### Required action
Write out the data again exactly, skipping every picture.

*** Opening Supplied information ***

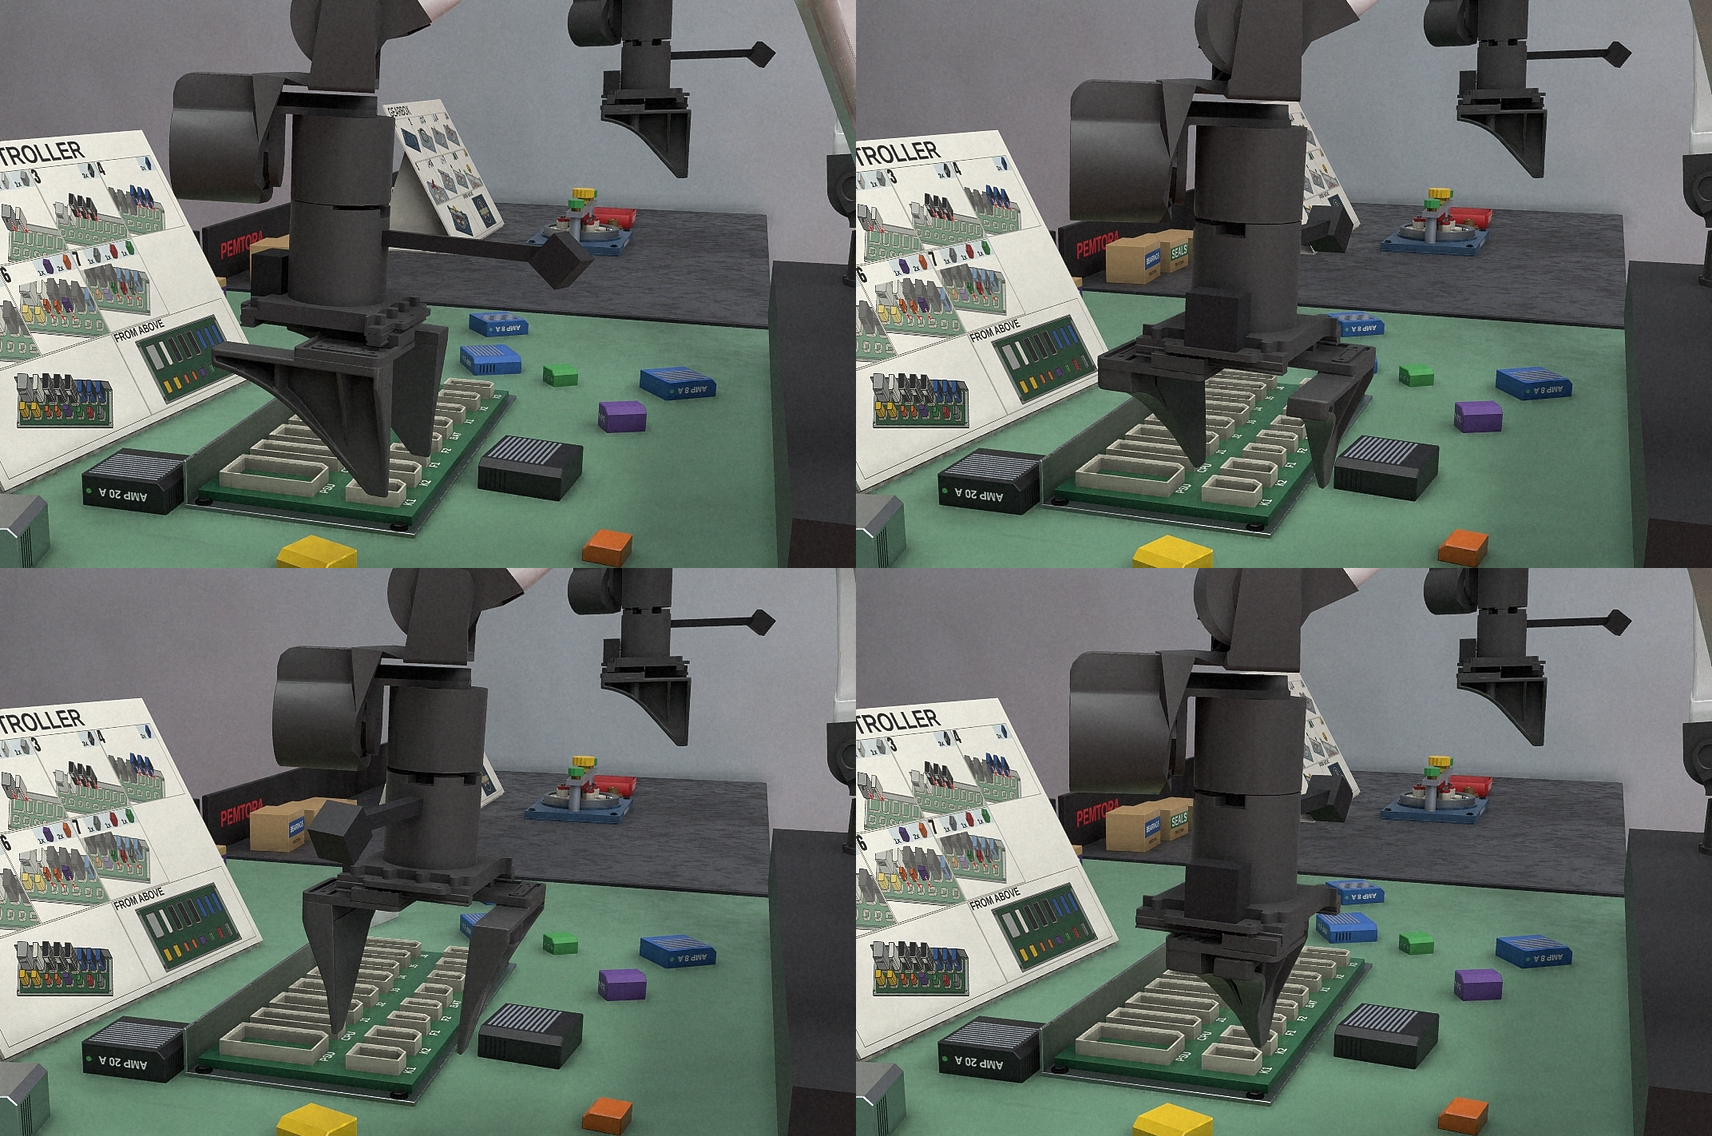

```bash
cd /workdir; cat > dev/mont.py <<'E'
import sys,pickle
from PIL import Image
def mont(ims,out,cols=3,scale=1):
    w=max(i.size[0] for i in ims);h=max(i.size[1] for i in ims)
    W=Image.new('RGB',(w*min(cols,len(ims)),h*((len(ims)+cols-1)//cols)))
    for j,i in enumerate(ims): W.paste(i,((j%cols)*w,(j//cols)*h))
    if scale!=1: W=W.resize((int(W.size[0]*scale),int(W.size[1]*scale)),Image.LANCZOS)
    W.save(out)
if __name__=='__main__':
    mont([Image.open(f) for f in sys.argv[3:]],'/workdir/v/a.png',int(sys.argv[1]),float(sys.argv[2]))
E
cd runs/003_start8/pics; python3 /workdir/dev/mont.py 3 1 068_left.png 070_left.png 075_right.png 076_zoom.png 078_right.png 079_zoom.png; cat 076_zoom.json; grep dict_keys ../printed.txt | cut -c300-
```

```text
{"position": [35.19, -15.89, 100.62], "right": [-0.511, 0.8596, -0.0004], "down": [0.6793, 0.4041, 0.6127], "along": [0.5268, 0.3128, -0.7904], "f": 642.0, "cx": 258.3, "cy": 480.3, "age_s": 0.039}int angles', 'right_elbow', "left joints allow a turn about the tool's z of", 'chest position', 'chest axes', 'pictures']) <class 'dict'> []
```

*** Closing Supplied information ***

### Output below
```bash
cd /workdir; cat > dev/mont.py <<'E'
import sys,pickle
from PIL import Image
def mont(ims,out,cols=3,scale=1):
    w=max(i.size[0] for i in ims);h=max(i.size[1] for i in ims)
    W=Image.new('RGB',(w*min(cols,len(ims)),h*((len(ims)+cols-1)//cols)))
    for j,i in enumerate(ims): W.paste(i,((j%cols)*w,(j//cols)*h))
    if scale!=1: W=W.resize((int(W.size[0]*scale),int(W.size[1]*scale)),Image.LANCZOS)
    W.save(out)
if __name__=='__main__':
    mont([Image.open(f) for f in sys.argv[3:]],'/workdir/v/a.png',int(sys.argv[1]),float(sys.argv[2]))
E
cd runs/003_start8/pics; python3 /workdir/dev/mont.py 3 1 068_left.png 070_left.png 075_right.png 076_zoom.png 078_right.png 079_zoom.png; cat 076_zoom.json; grep dict_keys ../printed.txt | cut -c300-
```

```text
{"position": [35.19, -15.89, 100.62], "right": [-0.511, 0.8596, -0.0004], "down": [0.6793, 0.4041, 0.6127], "along": [0.5268, 0.3128, -0.7904], "f": 642.0, "cx": 258.3, "cy": 480.3, "age_s": 0.039}int angles', 'right_elbow', "left joints allow a turn about the tool's z of", 'chest position', 'chest axes', 'pictures']) <class 'dict'> []
```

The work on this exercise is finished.